Better papers for better science
The scientific paper is the gold standard of scientific achievement. In most disciplines this is the journal paper. In some, such as my own, high profile conferences have a standing similar to the most competitive journals. Turning to the CV of a researcher, for promotion, or simply to form a view of their accomplishments, I turn first to their publication list, or increasingly to Google Scholar and Microsoft Academic Search. I also, shame on me, check out their h-index, a measure of their citations, to give a crude and inaccurate sense of the reach of their work. I am personally attached to this system, raised in it. I know how to communicate in the forms required and how to play the 'game' - to select publication venues and to anticipate and to respond to referees. It is thus with some pain that I acknowledge that the scientific paper is a dying medium.
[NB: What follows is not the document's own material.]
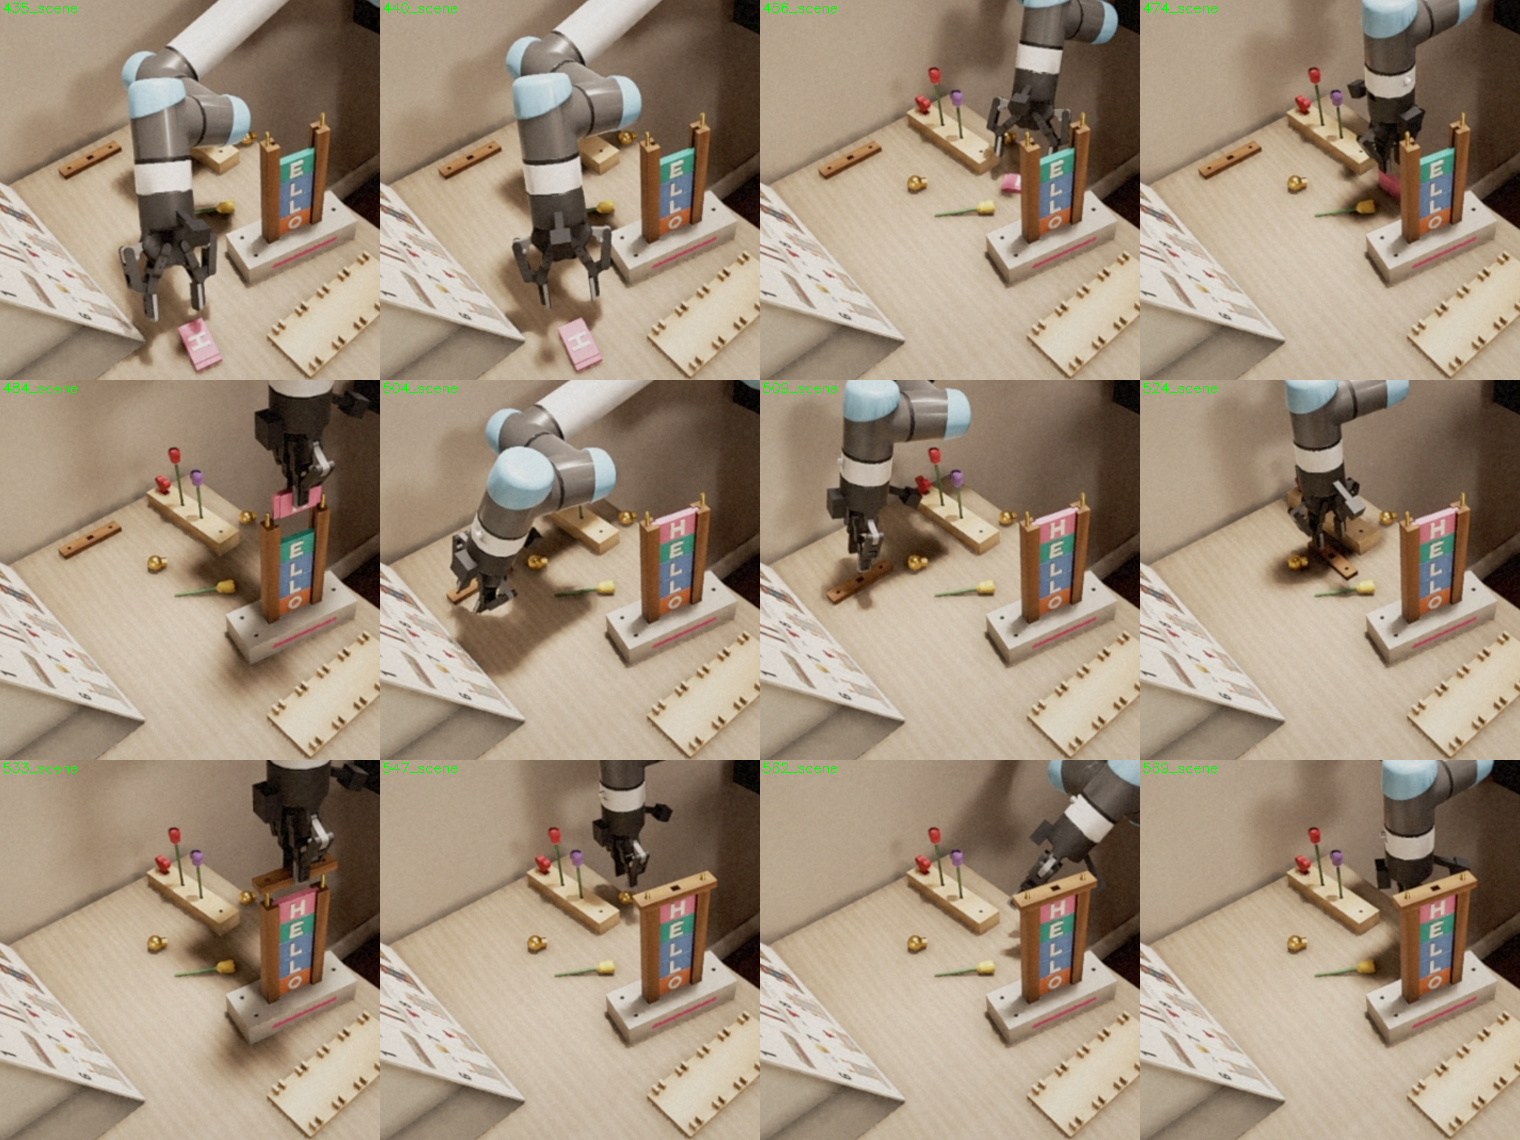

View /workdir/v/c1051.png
Do not get me wrong here. There are more papers being published year on year, particularly as China is producing increasing volumes of good scientific work. Rather it is that the scientific paper is painfully exposed as an obviously outmoded form of communication. Simply, when compared to the rich, dynamic, media we consume in other settings the scientific paper fails to measure up. The idea that, because this is communication between experts, there is no need for anything other than the constrained forms allowed by publishers, is false. Experience has taught me that the best papers 'teach' their content, that they build on an understanding that the reader is rushed, may lack, or simply not recall, some foundational knowledge, that their readings are often directed by their own purposes that the authors may only dimly perceive. We have the capability now to address this - links, video, smart tagging, layered texts, and so on. Of course we can now permit the reader to access the underlying 'data' on which the paper is founded, to reanalyse and represent it, in the context of the scientific presentation of the originators. Such capabilities are particularly appropriate to the industrial or professional reader for whom many conventional research papers are inaccessible.
Not only is the scientific paper, as we now find it, outmoded, but it is embedded in a publication process that minimises critical and scholarly discourse. I am fortunate to review a large number of papers and sit on programme committees for many for the larger conferences in my field. I have been a, rather less than diligent, editor for major journals. I therefore have had access to the insight generated as part of the peer review process. Often some of the very best comments, sometimes acerbic, but more commonly insightful, provide summaries and research pointers that are much better than the papers on which this attention has been lavished. Yet this work is lost to all but the small editorial community and the authors. Often, it appears to the authors too, as the unimproved paper appears in another venue with less rigorous standards, or a less well informed reviewer.
So, I would argue we need to move away from the legacy medium of the scientific paper. We can do so without shedding peer review or some of the norms of effective scientific discourse. There are many models for doing this and it is easy to envisage the sort of platforms that could support it. I would like to think that perhaps the online paper and institutional repository will evolve into the sort of venues for dissemination of scientific work that I have hinted at above. Perhaps too media like twitter and, yes, the blog will have a role to play in a more formalised system of scholarly communication.
What is less clear to me is how we engineer the required culture change. I do not think that we can move away from existing publication methods through an evolutionary approach in which the better medium supplants the weaker. The system of publication is too ingrained and too institutionalised for that to happen. So, I think we, in scientific communities and in universities, need to create the space, and critically the credit, for experimentation. We will individually need to take risks - something easier for established scientists - than those with careers to make. The prize is however worth the game - a new setting for scholarly discourse and ultimately then, better science.